Ab 1925 ging Z’dun eine Partnerschaft mit Fritz Hellars ein, ebenfalls Artist der Sylwest-Gruppe, mit dem er als Duo P.&F. Hellars auftrat. Dabei übernahm Hellars die Rolle des dummen Augusts, während Z’dun den Schwerpunkt auf die Fahrrad-Artistik legte. Sponsor des Duos waren die Triumph-Fahrradwerke in Nürnberg, auf deren Rädern die beiden Männer ihre Kunststücke vorführten.[2] Auch nutzten sie Einräder mit einer Sattelhöhe von bis zu sieben Metern, die Paul Z’dun, der gelernte Schmied, wahrscheinlich selbst gebaut hatte. Mit zunehmendem Erfolg nannten sich die Artisten, die in Homberg (heute Duisburg) ihren festen Standort hatten, auch Fleur & Feuille (Blüte und Blatt).
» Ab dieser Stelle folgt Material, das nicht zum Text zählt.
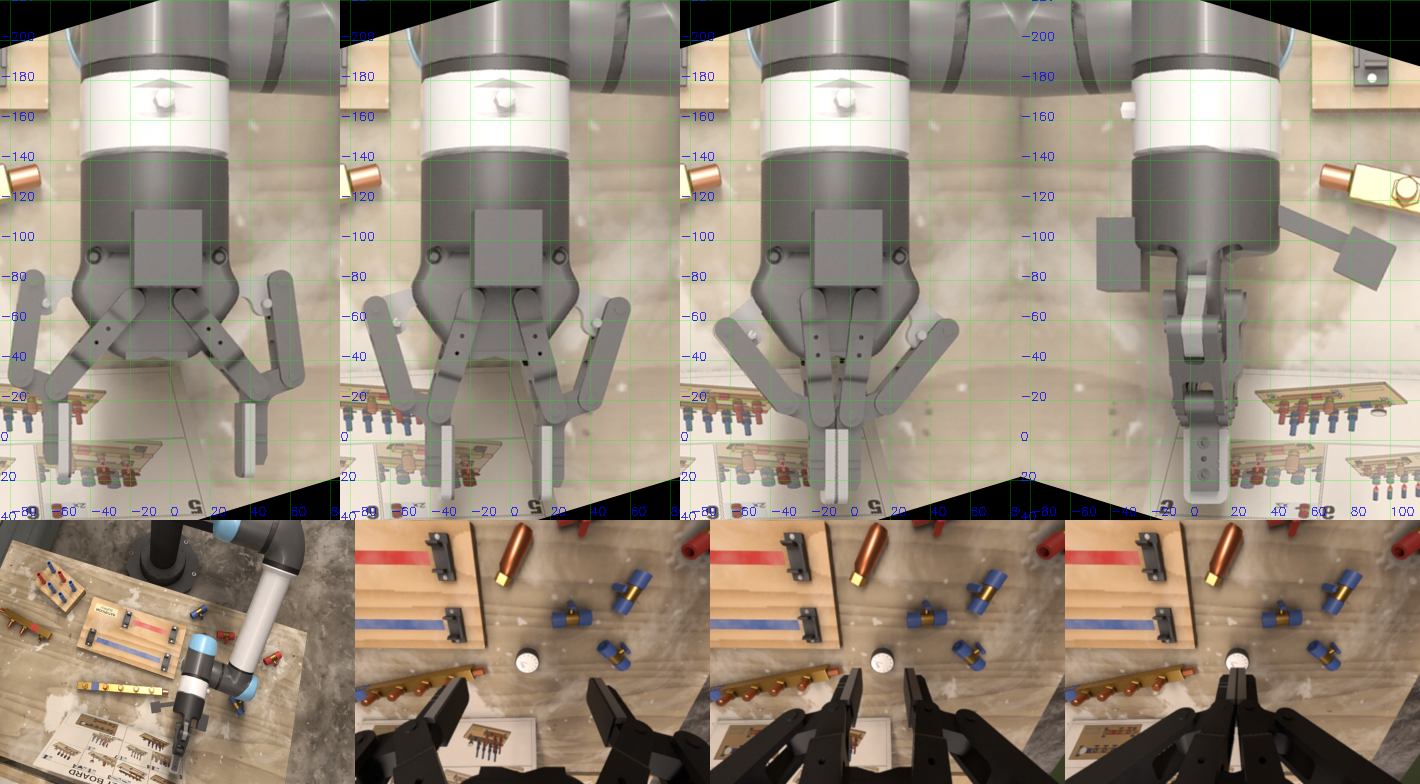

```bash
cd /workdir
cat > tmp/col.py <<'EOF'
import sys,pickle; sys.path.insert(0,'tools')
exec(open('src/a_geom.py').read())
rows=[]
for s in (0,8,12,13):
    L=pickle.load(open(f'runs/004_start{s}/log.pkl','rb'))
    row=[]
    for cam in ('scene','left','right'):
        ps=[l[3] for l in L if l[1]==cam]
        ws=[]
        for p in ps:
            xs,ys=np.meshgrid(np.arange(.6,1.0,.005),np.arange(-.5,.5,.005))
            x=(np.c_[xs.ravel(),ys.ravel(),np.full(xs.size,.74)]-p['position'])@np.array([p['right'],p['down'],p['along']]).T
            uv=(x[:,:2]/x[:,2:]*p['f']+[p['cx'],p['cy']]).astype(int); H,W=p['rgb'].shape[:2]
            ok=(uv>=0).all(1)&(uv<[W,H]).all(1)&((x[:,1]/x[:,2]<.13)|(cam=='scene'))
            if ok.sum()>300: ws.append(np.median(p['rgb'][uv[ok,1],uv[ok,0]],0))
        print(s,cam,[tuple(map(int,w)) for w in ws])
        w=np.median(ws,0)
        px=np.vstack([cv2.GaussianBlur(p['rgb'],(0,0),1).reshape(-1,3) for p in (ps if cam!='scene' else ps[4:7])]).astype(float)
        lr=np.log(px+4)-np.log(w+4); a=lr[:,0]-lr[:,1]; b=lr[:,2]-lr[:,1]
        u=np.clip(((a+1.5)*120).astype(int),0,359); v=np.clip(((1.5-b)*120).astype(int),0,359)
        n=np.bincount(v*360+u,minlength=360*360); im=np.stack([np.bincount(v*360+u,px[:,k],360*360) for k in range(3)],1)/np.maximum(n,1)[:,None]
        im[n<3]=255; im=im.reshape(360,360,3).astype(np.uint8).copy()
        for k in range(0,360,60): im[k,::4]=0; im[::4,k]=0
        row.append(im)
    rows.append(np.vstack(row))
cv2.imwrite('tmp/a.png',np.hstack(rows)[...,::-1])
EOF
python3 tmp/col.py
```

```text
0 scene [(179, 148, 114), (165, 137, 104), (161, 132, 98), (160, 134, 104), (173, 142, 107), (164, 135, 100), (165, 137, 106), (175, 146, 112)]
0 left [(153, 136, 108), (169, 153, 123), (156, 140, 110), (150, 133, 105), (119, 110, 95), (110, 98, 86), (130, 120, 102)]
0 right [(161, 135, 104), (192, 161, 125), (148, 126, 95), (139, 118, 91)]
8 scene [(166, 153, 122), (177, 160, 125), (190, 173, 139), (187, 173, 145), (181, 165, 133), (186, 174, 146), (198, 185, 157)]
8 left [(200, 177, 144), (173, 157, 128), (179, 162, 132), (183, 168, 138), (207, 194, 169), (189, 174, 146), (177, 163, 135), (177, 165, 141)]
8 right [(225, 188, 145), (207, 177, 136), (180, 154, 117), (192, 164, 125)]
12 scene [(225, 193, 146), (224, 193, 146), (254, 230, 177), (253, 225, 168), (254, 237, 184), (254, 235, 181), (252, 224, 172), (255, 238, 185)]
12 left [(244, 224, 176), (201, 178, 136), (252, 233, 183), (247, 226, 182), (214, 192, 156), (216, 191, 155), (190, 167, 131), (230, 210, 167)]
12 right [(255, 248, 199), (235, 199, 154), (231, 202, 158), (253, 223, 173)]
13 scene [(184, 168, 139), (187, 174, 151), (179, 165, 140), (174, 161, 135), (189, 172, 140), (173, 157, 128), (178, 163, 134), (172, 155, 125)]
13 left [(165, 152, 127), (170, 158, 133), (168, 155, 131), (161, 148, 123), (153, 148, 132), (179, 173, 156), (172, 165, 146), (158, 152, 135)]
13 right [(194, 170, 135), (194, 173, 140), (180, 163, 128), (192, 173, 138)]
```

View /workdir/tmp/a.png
Sie nahmen Engagements in Amsterdam, Wien, Prag, Rotterdam, Dresden und Frankfurt am Main wahr; in den Jahren 1925, 1926 und 1928 traten sie auch in Finnland auf.[1] Eine Reise nach Übersee kam indes für Paul Z’dun nicht in Frage, weil er nicht schwimmen konnte und panische Angst vor Wasser und Schiffen hatte.[3]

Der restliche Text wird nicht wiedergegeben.